Recent cases suggest that the deliberate indifference standard does govern safety conditions in the prison work place. See Bibbs v. Armontrout, 943 F.2d 26 (8th Cir. 1991), applying Wilson v. Seiter, ___ U.S. ___, 111 S.Ct. 2321, 115 L.Ed.2d 271 (1991). However, we need not resolve whether this standard was clearly established at the time of Warren's injury because, in opposing defendants' motion for summary judgment, Warren failed to "set forth specific facts showing that there is a genuine issue" of whether defendants were deliberately indifferent to a serious issue of work place safety. Fed.R.Civ.P. 56(e).
Defendants' motion for summary judgment included an affidavit by defendant Leonard Rutledge, Industries Coordinator at the prison, estimating that the furniture factory's table saws had been operated 28,640 man-hours in the five years preceding Warren's injury.
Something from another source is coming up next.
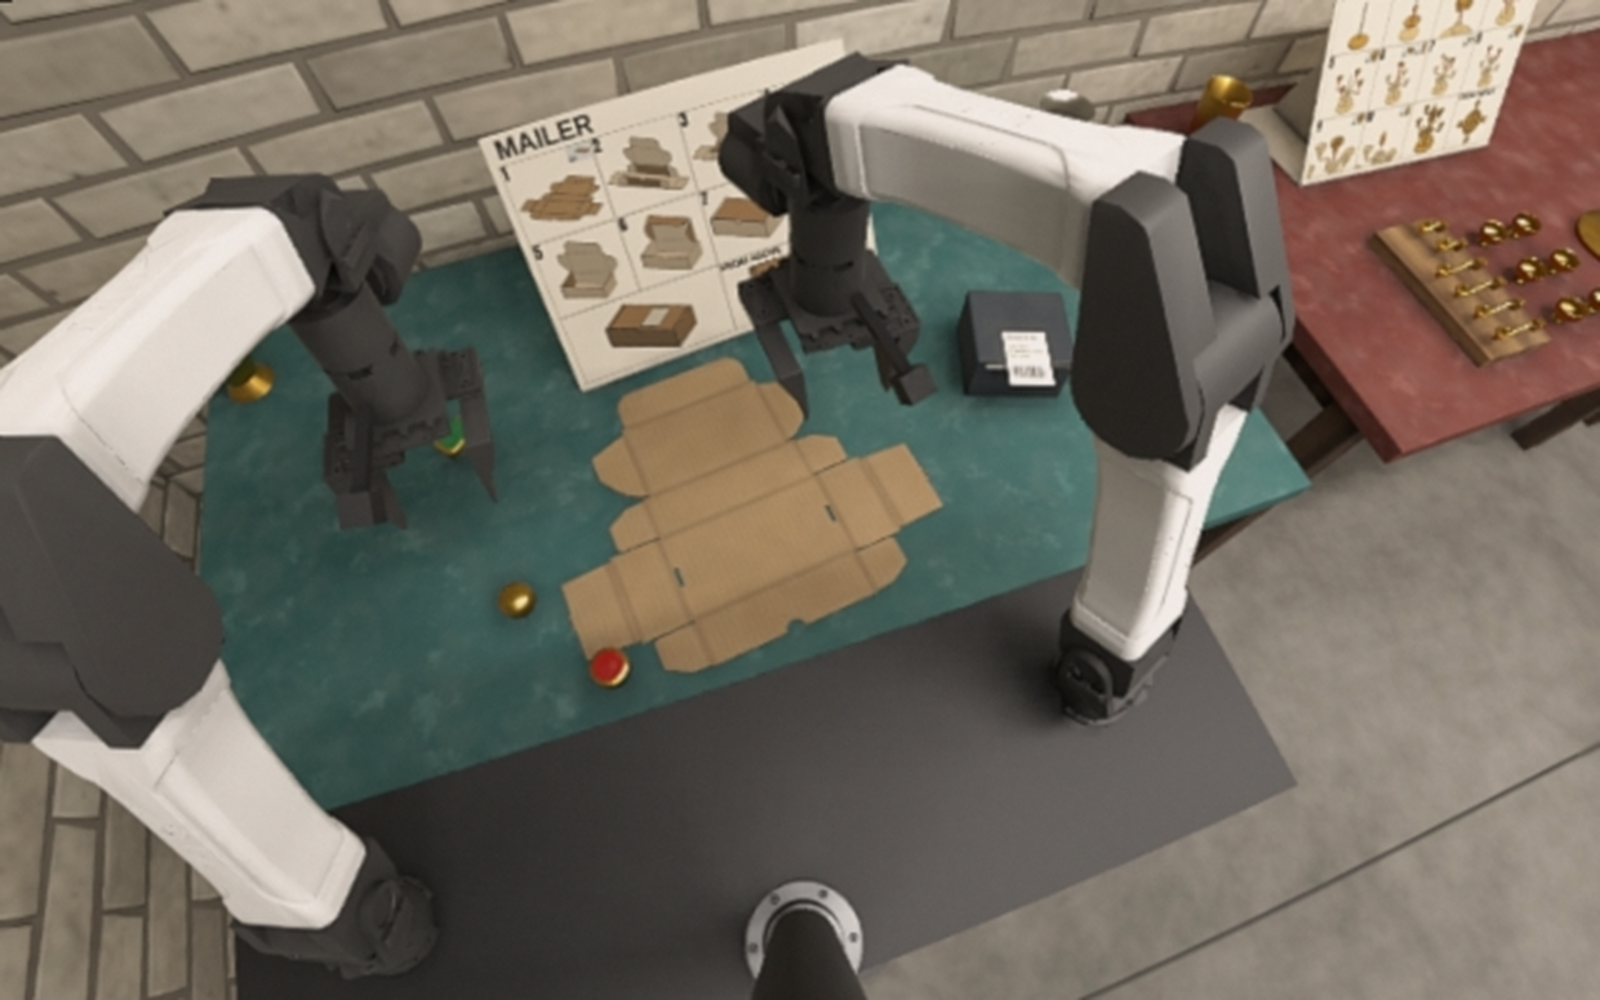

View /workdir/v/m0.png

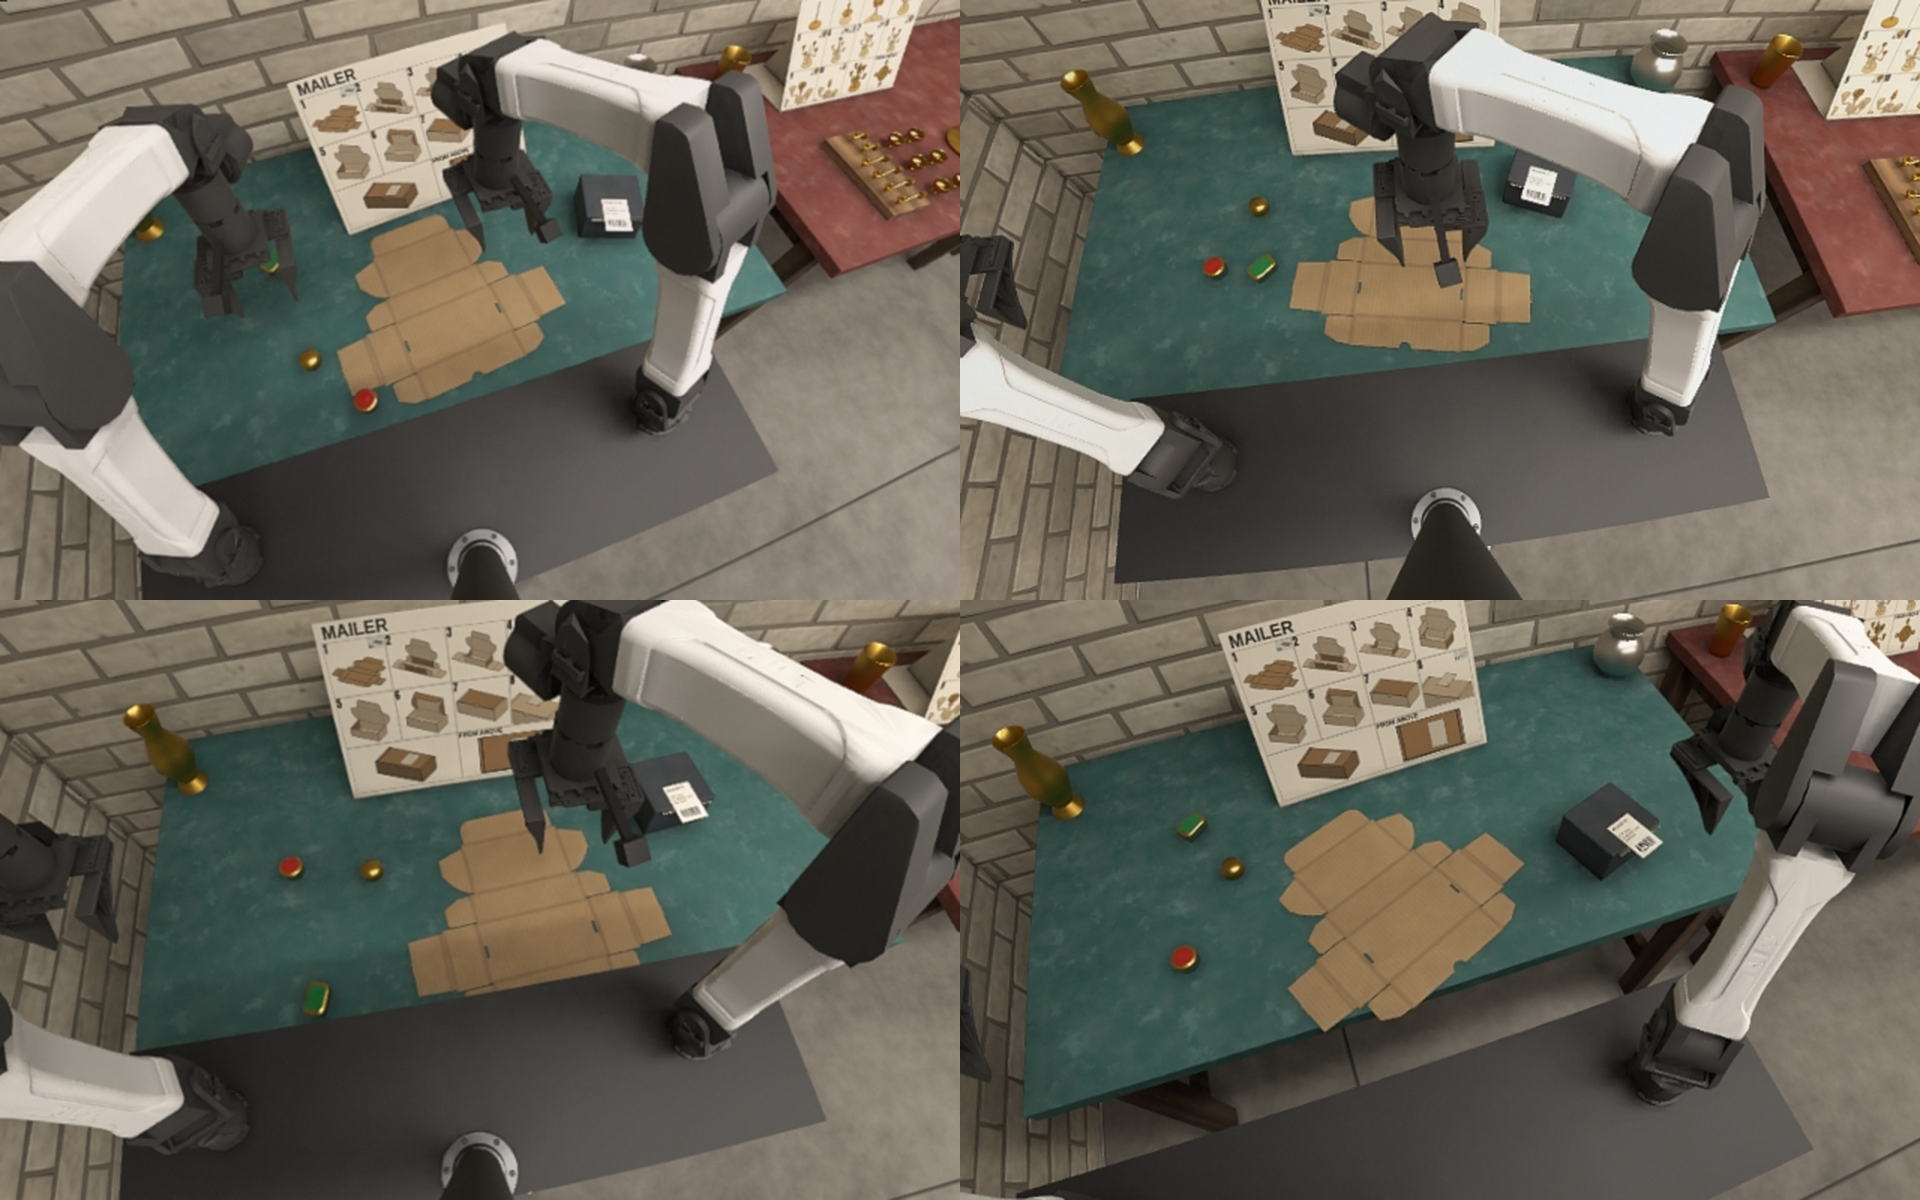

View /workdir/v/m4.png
Rutledge attached to his affidavit copies of twenty-nine table saw injury reports for that period. The reports reveal a variety of accidents and injuries — many of them quite minor — and reflect efforts by prison officials to determine whether the saws were in proper working condition when those accidents occurred. In response, Warren submitted only an unattested list of twenty-one prior injuries, described in Warren's legal memorandum as injuries resulting from similar industrial saw kickback accidents. Thirteen of the injuries on Warren's list are recorded in the reports attached to the Rutledge affidavit; Warren provided no foundation as to the others. Even assuming that one or more defendants had knowledge of the allegedly similar prior accidents — and Warren's proof of that was seriously deficient — this showing falls far short of creating a genuine issue of deliberate indifference to a serious issue of work place safety. Thus, Warren is left with only his claim that defendants negligently provided him an unsafe work place. Because mere negligence is not a constitutional deprivation, see Wilson, ___ U.S. at ___, 111 S.Ct. at 2328, defendants are clearly entitled to qualified immunity on that claim. See Siegert v. Gilley, ___ U.S. ___, 111 S.Ct. 1789, 114 L.Ed.2d 277 (1991).
Turning to the Eighth Amendment medical treatment claim, Warren concedes that the initial treatment of his broken wrist was proper. He argues that physical therapy was then prescribed but not provided, but he has offered no evidence that physical therapy was necessary to treat a serious medical problem. Indeed, in support of their motion for summary judgment, defendants submitted deposition testimony by Warren's expert witness that such therapy would not have improved his condition. After carefully reviewing the record, we agree with the district court that Warren presented no facts supporting his claim of a serious medical need for physical therapy, and therefore defendants are entitled to summary judgment dismissing this claim.
Finally, Warren argues that the district court erred in dismissing his pendent state law claims with prejudice. However, the district court has entered an amended judgment dismissing those claims without prejudice, so this issue is moot.
The judgment of the district court is affirmed.